Koronavirüs pandemisi periyodunda çok sayıda kişi ve kurum evden çalışma modeline geçti. Sabancı Üniversitesi İdare Bilimleri Fakültesi’nden Doç. Dr. Mahmut Bayazıt ile İstanbul Üniversitesi Psikoloji Bölümü’nden Doç. Dr. İlknur Özalp Türetgen tarafından gerçekleştirilen ‘COVID-19 Gölgesinde Meskenden Çalışma ve İş-Yaşam Dengesi’ araştırmasına nazaran, birinci kez pandemi sürecinde meskenden çalışmaya başlamasına karşın, çok sayıda çalışan daha sonrasında da kısmı olarak bile olsa meskenden çalışmayı tercih edeceğini belirtiyor. Araştırmaya nazaran iş yerine geri dönmek isteyenlerin büyük çoğunluğunu üst kademe yöneticiler, kıdemli çalışanlar ve erkekler oluşturuyor.
Bayanlar zorlandı
Hürriyet’ten Emre Yapıt’ın haberine nazaran, insanların salgınla birlikte ani bir formda meskenden çalışma sistemine geçtiğini belirten Doç. Dr. Mahmut Bayazıt, “Çalışanlar bu süreçte konut ve iş ortasında kısılıp kaldı. Araştırmada gördüğümüz en net sonuçlardan biri bayanların bu süreçte erkeklerden çok daha fazla zorlandığı oldu. Bilhassa meskende eğlendirilmesi gereken bir çocuk varsa işler çok zorlaşıyor. Çocuk yoksa çalışanlar daha rahat” diye konuştu.

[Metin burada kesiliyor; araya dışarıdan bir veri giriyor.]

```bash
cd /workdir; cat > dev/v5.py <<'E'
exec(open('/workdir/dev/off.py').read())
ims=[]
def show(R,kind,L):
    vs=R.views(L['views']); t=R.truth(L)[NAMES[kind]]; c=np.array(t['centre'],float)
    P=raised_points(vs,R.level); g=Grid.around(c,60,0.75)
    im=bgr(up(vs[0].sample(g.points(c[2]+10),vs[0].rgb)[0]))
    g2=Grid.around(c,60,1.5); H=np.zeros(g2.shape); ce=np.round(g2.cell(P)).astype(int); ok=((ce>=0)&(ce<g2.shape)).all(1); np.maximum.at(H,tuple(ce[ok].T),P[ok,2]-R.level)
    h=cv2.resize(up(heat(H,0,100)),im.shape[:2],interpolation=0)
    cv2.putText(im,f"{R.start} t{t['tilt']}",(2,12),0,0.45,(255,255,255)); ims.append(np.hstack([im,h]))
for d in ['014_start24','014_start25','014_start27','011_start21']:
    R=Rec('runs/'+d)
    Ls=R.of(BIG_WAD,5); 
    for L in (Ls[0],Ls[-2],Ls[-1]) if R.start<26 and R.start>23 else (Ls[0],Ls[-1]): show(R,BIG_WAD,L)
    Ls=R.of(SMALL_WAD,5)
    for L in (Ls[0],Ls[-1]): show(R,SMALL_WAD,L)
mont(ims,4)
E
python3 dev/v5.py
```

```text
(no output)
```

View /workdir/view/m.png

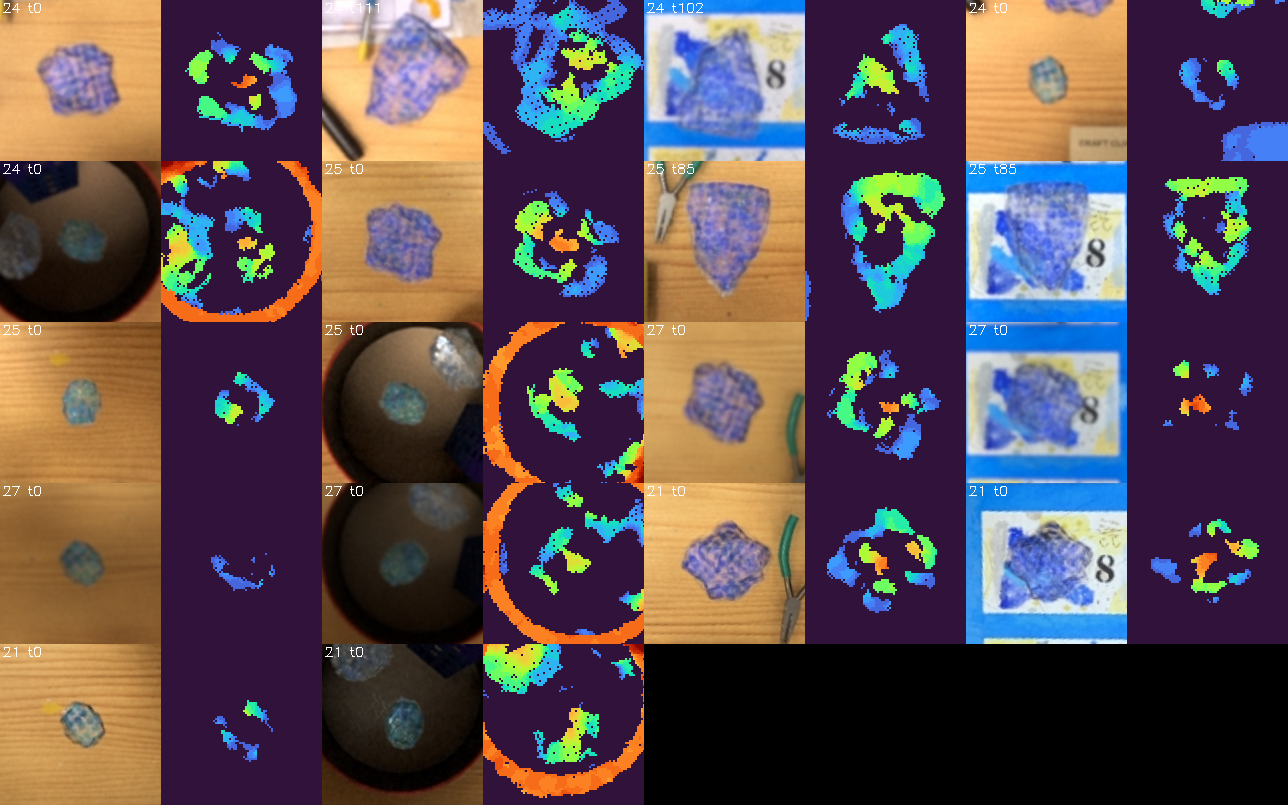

Çalışanların en büyük ezayı sokağa çıkma yasaklarının olduğu periyotlarda yaşadığını söyleyen Bayazıt, “Bu periyotta ruhsal ve fizikî zorluklar daha fazla. Fakat 1 Haziran tarihinden itibaren olağanlaşma ile birlikte konuttan çalışanlarda bir rahatlama gözlemliyoruz” dedi. Bilhassa karantina devrinde işe başlayanların kurumsal kültürü ve toplumsallaşma ortamını bulamadığını aktaran Bayazıt, “Karantina ile birlikte iş dünyasına adım atanlar ofislere gelmek istiyor” biçiminde konuştu.
Evliler kendilerine daha az vakit ayırıyor
– Evli olanlar olmayanlara kıyasla konut işleri için daha fazla mühlet harcarken; kendilerine daha az vakit ayırabiliyor.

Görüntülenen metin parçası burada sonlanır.